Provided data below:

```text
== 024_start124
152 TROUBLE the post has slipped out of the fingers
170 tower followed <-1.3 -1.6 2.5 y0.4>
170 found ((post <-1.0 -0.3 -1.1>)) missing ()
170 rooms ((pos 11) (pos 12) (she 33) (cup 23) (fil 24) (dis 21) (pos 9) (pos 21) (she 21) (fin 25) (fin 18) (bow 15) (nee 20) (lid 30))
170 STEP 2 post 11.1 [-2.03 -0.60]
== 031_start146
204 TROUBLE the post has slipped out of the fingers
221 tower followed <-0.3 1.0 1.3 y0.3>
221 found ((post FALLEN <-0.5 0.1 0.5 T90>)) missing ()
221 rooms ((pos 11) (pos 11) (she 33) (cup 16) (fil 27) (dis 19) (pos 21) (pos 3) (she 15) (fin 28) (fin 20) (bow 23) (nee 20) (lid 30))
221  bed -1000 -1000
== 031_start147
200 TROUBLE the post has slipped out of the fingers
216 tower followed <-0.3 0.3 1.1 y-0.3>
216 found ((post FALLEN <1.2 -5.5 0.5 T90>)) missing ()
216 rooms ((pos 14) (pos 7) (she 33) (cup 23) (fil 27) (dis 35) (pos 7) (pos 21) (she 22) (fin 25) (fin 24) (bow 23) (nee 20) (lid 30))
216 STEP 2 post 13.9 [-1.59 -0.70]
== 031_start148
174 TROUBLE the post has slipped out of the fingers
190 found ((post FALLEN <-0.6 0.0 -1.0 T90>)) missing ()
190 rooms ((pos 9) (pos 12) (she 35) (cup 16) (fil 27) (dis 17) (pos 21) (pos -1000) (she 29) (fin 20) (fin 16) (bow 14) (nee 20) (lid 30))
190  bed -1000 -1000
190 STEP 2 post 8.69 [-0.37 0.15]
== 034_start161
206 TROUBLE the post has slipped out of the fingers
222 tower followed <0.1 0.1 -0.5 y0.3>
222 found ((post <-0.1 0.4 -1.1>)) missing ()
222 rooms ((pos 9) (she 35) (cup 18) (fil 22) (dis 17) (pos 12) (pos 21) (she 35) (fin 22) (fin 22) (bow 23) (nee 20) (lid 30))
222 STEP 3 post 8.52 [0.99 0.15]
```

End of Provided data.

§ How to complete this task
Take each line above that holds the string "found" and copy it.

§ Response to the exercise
170 found ((post <-1.0 -0.3 -1.1>)) missing ()
221 found ((post FALLEN <-0.5 0.1 0.5 T90>)) missing ()
216 found ((post FALLEN <1.2 -5.5 0.5 T90>)) missing ()
190 found ((post FALLEN <-0.6 0.0 -1.0 T90>)) missing ()
222 found ((post <-0.1 0.4 -1.1>)) missing ()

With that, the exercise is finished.